Selbstbefriedigung an einem Weidenbaum?

Am 9. Mai 1612 nach gregorianischem Kalender fand vor dem Dorfgericht zu Weiach die Verhandlung in Sachen «Gebhard Boumbgarter» gegen «Anna Glattfelderin, Damast Meyerhoffers fraw, unnd Kleinanna Müllerin, deß Cuonrad Trüllingers fraw» statt.

Boumbgarter (Baumgartner) beklagte sich, am Vortag hätten ihn der Pfarrer und die Ehgaumer (d.h. die dörfliche Sittenaufsicht) mit dem Vorwurf konfrontiert, es werde von diesen Frauen im Dorf herumerzählt, er habe sich nicht nur exhibitionistisch verhalten, sondern auch noch Unzucht mit einem Weidenbaum getrieben.

Ehrverletzungsklage gegen Unzuchtsvorwurf

Das wollte Boumbgarter nicht auf sich sitzen lassen und verlangte, «solliche scheltwort unnd sach uff jhnne zuoerweisen oder ab jhme zethuon, wie recht seige», d.h. die Frauen sollten es entweder beweisen oder sich entschuldigen, denn so etwas wie das ihm Vorgeworfene sei ihm niemals in den Sinn gekommen.
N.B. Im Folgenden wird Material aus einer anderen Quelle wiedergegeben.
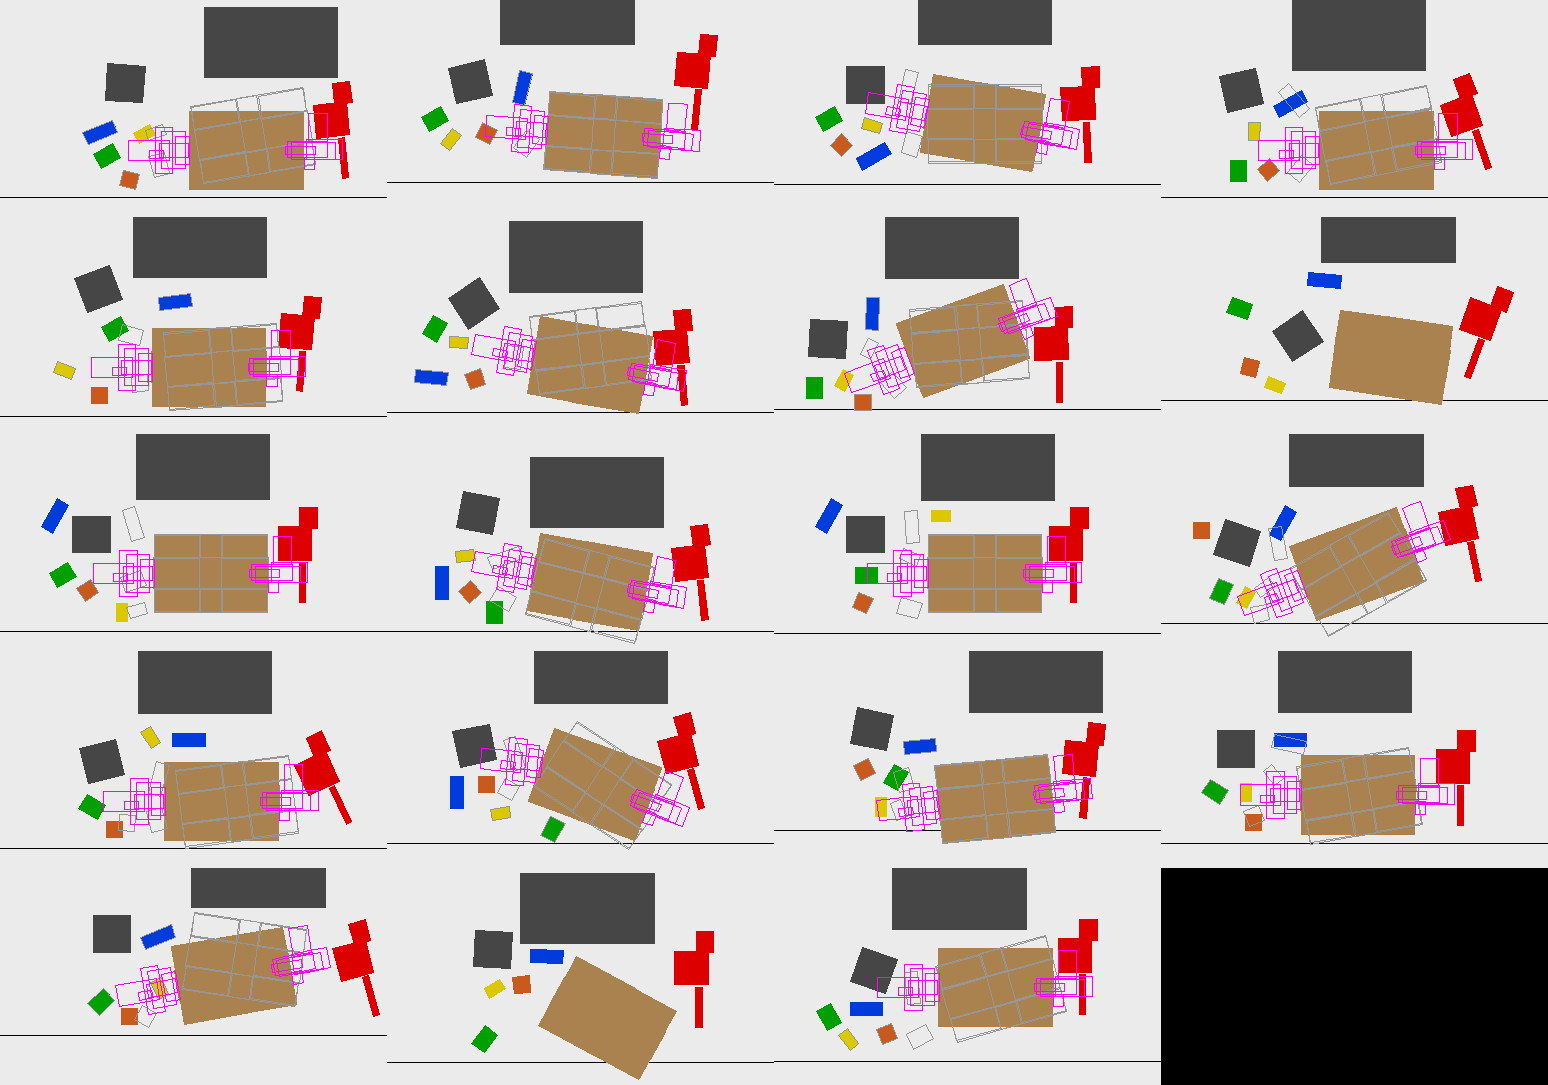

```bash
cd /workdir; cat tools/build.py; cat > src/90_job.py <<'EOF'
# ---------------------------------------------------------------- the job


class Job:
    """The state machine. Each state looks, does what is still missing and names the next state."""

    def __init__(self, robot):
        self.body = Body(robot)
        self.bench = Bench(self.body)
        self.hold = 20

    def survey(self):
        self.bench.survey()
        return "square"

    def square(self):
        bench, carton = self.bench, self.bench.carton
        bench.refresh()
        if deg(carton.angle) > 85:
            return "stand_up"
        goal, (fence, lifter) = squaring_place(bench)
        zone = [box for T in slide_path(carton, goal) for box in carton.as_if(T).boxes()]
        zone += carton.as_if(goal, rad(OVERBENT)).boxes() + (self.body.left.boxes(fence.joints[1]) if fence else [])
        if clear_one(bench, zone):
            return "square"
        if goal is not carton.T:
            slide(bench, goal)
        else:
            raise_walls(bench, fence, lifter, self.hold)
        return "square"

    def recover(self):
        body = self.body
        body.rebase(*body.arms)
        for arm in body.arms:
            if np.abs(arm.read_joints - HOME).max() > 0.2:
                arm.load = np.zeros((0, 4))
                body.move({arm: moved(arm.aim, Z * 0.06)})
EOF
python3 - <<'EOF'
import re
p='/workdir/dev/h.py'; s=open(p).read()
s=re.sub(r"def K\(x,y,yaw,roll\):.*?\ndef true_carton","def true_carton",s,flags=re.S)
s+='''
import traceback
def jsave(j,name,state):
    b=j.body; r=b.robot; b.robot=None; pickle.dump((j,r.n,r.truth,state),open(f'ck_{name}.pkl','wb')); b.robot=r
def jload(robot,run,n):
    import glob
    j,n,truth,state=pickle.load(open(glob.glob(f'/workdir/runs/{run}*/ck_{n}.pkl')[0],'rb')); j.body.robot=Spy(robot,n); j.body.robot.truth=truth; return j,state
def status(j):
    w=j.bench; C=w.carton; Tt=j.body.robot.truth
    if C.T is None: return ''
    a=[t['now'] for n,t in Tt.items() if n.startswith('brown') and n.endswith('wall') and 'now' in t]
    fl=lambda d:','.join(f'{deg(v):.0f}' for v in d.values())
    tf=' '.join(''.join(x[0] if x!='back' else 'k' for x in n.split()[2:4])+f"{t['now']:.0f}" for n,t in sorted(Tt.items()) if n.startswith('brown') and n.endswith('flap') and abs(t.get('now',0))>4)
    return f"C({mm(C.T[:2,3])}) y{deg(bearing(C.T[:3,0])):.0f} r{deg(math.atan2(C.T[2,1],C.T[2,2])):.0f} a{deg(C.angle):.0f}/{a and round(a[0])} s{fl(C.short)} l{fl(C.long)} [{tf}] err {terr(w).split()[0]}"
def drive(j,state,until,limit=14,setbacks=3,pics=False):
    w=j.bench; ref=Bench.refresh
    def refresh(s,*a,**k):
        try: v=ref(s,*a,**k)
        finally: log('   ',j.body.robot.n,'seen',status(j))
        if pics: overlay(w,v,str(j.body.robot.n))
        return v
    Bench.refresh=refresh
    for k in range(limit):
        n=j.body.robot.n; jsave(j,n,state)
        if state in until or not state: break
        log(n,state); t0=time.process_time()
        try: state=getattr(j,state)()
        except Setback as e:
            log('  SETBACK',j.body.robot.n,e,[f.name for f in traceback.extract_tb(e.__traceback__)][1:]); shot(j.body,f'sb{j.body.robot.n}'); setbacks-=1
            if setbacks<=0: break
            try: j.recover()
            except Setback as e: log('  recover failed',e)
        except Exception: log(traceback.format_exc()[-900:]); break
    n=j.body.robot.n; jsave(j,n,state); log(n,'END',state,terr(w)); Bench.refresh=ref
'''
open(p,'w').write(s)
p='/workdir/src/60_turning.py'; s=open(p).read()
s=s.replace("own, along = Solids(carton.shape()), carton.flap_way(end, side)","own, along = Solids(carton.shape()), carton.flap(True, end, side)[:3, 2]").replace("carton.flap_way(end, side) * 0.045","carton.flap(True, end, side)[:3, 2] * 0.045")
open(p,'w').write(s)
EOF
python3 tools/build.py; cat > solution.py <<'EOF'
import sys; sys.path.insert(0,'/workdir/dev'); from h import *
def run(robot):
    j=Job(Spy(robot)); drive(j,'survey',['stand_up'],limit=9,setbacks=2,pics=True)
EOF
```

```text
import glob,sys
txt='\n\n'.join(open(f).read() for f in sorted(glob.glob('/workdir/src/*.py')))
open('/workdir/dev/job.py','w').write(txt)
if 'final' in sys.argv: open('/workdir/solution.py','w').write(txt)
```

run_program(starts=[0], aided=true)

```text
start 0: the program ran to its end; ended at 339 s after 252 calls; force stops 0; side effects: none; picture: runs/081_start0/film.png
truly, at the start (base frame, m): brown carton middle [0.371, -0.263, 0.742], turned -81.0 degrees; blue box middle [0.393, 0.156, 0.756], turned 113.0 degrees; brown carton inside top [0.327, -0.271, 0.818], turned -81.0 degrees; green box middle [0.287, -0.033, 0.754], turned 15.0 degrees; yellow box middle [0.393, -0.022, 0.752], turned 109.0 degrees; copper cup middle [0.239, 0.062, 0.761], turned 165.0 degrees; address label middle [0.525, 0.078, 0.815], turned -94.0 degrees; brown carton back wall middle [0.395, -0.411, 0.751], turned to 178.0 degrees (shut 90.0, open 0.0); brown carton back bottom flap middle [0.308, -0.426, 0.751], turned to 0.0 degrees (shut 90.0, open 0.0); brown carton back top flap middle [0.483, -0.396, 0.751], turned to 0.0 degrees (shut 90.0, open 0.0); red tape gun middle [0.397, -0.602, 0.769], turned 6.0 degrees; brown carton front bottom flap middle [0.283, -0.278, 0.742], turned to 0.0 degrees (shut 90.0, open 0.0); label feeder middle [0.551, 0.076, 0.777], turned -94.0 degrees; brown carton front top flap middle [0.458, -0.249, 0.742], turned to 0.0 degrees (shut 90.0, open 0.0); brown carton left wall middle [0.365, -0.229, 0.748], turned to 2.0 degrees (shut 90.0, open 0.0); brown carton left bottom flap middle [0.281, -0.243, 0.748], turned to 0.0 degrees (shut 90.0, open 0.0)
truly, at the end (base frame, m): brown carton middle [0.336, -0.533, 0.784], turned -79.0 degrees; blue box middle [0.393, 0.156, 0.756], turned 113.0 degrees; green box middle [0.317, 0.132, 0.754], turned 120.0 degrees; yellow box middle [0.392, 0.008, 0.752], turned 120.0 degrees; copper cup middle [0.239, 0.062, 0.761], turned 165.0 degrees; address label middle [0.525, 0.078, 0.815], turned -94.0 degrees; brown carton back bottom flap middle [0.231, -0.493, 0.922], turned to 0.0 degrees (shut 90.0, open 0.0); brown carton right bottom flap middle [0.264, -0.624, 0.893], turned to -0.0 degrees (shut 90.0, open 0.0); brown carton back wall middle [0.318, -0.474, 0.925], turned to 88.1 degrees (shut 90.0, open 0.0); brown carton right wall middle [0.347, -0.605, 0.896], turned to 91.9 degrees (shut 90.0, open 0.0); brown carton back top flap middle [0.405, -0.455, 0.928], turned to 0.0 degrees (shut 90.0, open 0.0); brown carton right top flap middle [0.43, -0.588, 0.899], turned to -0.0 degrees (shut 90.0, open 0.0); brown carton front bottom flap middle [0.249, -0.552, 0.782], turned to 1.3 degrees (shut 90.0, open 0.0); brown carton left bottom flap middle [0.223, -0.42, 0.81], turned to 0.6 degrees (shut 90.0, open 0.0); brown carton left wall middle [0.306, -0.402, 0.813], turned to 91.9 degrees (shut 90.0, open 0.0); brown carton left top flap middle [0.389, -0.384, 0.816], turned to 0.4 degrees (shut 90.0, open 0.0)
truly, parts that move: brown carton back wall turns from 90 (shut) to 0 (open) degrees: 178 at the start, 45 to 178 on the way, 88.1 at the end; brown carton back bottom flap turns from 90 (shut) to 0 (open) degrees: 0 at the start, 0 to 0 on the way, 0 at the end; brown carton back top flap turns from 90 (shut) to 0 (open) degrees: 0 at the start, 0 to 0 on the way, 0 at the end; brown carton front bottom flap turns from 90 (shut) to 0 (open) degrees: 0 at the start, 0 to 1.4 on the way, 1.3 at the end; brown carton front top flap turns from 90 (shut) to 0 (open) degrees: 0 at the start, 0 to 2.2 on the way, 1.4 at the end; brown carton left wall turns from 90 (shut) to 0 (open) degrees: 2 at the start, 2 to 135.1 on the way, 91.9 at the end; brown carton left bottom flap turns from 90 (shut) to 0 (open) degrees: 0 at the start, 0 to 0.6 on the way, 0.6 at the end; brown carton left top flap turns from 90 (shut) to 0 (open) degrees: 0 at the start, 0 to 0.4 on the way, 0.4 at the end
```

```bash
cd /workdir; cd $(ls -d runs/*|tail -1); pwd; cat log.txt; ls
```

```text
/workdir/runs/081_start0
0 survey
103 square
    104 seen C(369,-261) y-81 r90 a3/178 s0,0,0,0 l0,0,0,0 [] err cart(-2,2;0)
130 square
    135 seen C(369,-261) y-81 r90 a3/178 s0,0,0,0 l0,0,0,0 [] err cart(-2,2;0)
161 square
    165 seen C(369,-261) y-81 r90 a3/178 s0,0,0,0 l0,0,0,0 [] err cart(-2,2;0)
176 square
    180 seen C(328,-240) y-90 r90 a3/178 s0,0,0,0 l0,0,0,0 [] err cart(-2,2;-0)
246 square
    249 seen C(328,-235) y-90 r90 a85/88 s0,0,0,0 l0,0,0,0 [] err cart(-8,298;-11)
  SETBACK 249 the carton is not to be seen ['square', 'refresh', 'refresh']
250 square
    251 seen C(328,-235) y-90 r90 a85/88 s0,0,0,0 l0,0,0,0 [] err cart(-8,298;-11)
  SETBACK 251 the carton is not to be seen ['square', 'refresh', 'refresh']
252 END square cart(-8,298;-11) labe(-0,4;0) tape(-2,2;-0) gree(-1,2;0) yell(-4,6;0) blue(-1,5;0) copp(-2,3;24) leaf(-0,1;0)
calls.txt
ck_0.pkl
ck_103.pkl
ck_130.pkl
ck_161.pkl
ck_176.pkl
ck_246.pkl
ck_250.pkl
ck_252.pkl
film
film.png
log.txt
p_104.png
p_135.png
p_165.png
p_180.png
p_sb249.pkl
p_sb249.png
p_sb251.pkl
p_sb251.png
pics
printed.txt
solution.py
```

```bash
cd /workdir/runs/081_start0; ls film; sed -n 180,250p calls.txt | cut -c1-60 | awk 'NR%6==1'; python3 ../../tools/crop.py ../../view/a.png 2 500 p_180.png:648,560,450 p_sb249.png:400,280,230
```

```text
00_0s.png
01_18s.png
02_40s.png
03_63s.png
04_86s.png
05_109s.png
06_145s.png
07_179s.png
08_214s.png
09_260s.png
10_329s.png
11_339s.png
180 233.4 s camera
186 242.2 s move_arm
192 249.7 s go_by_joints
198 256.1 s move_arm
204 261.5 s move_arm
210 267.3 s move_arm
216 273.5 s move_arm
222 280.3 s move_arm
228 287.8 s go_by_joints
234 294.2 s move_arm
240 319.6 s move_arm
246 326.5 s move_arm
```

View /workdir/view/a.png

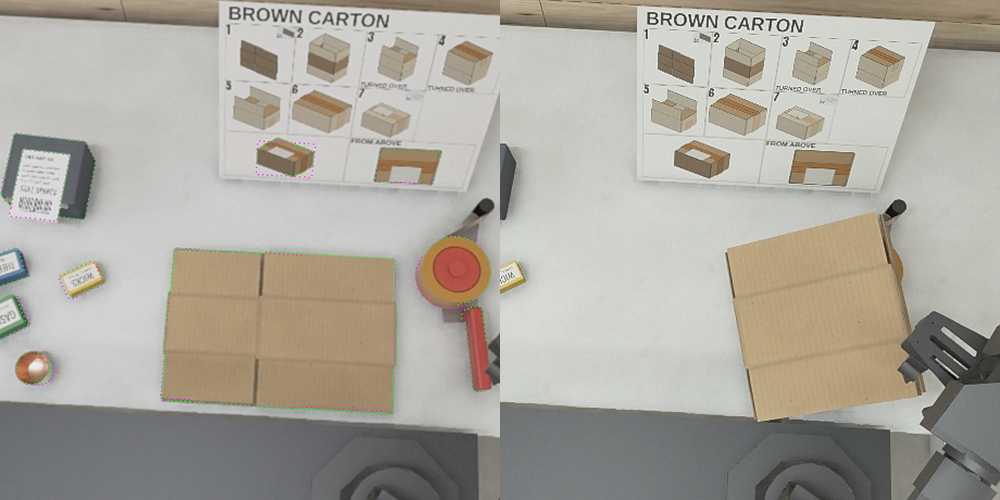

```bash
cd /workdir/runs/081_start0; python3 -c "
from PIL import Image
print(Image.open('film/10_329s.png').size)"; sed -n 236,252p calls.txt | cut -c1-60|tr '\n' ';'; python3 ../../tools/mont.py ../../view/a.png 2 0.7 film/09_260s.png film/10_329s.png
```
Den beiden Frauen war die Angelegenheit wohl mindestens so peinlich wie dem Kläger. Anna Glattfelderin sagte aus, sie habe gesehen wie Boumbgarter «(reverenter zemelden) sin mannlich glid jnn beiden henden ghabt unnd gegen einen wydstock zuohergangen, sy wüsse nit waß er darmit vermeint hab». [Der Einschub «reverenter zemelden» ist eine Entschuldigung des Protokollierenden an den Lesenden, weil anschliessend gleich tabuisierte Worte folgen.]

Kleinanna Müllerin wollte Ähnliches gesehen haben, nur dass der Ort des Geschehens «jnn der Sandtgass» lag, und Boumgarter mit dem Glied in der Hand «gegen der wand zuoher gloffen» sei.

Wie soll ein Mann Wasser lassen ohne sein Glied zu berühren?

Boumbgarter liess durch seinen Anwalt vorbringen, die beiden Frauen hätten «ußgossen unnd gredt» er habe «(mit gonst zuoschreiben) seinen muotwillen mit einem wydstock würcklich begangen, unnd wann derselbig stock ein kind empfangen hette, wer dann die hebam hette sin müessen».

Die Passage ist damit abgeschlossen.